Revolutionary AI model for cancer diagnosis

Researchers discover AI model for cancer diagnosis that is expected to revolutionise detection

Professor Park Sang-Hyun of the Department of Robotics and Mechatronics Engineering has led a research team in developing a weakly supervised deep learning model that can accurately locate cancer in pathological images based only on data where the cancer is present.

What do existing AI models for cancer diagnosis look like?

Existing deep learning models needed to construct a dataset to specify the cancer site whereas the model developed in this study improved efficiency. It is hoped that it will make a significant contribution to the relevant research field.

Generally, locating the cancer site involves zoning which is time-consuming and increases cost so the new AI model looks to be promising.

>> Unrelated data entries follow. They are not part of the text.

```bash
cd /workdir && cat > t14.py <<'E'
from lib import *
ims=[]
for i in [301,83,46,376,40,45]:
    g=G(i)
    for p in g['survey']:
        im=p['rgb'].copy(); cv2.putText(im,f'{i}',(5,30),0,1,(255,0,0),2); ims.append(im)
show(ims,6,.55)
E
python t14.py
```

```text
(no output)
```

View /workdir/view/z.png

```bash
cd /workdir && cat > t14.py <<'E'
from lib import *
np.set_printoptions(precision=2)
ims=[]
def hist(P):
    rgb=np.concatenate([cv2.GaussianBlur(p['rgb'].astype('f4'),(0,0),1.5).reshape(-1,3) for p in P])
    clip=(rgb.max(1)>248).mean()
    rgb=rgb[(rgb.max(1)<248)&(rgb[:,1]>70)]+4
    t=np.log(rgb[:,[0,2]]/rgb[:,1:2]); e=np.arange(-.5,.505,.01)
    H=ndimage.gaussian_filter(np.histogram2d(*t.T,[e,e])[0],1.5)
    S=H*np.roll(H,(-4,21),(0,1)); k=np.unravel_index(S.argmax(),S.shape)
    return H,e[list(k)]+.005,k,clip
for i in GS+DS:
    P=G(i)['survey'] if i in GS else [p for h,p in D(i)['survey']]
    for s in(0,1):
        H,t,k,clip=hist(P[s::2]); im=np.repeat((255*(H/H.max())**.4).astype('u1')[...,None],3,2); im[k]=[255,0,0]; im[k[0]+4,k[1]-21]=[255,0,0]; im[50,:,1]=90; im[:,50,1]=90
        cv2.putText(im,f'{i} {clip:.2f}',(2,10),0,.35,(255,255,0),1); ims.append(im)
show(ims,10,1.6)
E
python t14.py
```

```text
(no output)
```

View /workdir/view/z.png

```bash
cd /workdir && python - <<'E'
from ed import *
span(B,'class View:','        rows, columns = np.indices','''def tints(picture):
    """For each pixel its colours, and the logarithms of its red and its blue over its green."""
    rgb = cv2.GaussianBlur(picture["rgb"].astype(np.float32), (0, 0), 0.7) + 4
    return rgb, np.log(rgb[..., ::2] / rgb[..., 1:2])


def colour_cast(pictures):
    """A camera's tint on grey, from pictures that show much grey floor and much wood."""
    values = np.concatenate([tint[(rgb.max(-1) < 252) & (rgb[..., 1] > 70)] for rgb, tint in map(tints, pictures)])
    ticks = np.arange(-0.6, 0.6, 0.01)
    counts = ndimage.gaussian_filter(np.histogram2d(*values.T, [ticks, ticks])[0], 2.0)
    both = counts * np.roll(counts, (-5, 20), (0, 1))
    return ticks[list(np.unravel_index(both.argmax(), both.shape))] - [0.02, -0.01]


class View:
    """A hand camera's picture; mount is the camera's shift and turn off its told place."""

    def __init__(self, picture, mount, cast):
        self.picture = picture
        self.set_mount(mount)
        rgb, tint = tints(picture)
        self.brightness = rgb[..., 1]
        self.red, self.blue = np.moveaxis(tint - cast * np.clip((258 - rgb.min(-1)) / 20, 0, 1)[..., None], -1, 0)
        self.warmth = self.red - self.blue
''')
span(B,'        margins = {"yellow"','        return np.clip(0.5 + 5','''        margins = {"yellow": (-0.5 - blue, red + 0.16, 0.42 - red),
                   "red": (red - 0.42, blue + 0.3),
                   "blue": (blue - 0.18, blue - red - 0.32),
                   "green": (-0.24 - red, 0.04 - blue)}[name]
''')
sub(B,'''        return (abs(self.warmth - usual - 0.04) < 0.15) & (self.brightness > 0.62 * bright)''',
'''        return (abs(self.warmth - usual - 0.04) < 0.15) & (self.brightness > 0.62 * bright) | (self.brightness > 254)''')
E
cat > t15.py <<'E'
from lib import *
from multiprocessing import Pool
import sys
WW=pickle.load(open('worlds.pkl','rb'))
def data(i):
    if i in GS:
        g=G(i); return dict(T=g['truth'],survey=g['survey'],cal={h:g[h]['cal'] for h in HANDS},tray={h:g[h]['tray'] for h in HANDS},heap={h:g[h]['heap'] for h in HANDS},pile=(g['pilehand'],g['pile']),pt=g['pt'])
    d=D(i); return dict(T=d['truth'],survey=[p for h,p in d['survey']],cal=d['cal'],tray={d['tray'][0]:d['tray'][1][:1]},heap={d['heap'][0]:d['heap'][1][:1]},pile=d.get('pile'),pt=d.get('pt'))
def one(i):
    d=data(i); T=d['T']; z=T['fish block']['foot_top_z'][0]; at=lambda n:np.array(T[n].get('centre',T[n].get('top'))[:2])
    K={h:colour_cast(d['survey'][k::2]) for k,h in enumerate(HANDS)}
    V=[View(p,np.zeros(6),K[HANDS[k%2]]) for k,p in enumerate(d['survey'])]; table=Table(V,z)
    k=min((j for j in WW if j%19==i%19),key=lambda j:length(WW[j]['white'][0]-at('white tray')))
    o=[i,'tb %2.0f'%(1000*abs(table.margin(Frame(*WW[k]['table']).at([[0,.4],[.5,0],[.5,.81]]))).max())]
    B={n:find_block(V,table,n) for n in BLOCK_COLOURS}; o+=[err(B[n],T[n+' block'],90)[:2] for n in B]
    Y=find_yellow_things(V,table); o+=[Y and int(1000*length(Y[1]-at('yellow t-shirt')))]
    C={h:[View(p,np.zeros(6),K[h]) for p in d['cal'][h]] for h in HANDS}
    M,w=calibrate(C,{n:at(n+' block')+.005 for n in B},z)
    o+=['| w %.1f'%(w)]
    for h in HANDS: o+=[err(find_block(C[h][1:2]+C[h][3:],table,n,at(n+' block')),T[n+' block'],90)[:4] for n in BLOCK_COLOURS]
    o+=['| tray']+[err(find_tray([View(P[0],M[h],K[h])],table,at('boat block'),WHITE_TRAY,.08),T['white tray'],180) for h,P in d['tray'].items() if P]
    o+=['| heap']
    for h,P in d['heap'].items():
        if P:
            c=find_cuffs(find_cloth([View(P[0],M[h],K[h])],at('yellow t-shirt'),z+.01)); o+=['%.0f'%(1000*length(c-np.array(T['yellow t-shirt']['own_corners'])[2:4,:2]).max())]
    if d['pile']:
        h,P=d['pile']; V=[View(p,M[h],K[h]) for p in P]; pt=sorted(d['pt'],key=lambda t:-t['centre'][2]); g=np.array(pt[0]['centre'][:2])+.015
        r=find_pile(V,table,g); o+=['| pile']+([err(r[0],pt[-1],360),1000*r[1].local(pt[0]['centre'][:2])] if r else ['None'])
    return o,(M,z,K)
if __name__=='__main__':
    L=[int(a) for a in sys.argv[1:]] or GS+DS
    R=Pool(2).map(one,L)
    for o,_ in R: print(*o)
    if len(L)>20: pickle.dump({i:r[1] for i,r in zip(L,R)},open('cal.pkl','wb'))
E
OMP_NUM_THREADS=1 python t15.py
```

The weakly supervised learning model that zones cancer sites with only rough data such as ‘whether the cancer in the image is present or not’ is under active study.

However, if the existing weakly supervised learning model is applied to a huge pathological image dataset where the size of one image is as large as a few gigabytes the performance would significantly deteriorate.

How did researchers solve existing issues?

Researchers wanted to solve this issue and so attempted to improve performance by dividing the pathological image into patches. However, divided patches lose correlation between the location information and each split data, which means that there is a limit to using all of the available information.

Professor Park Sang-Hyun’s research team came up with a technique of segmenting down to the cancer site solely based on the learned data indicating the presence of cancer by slide.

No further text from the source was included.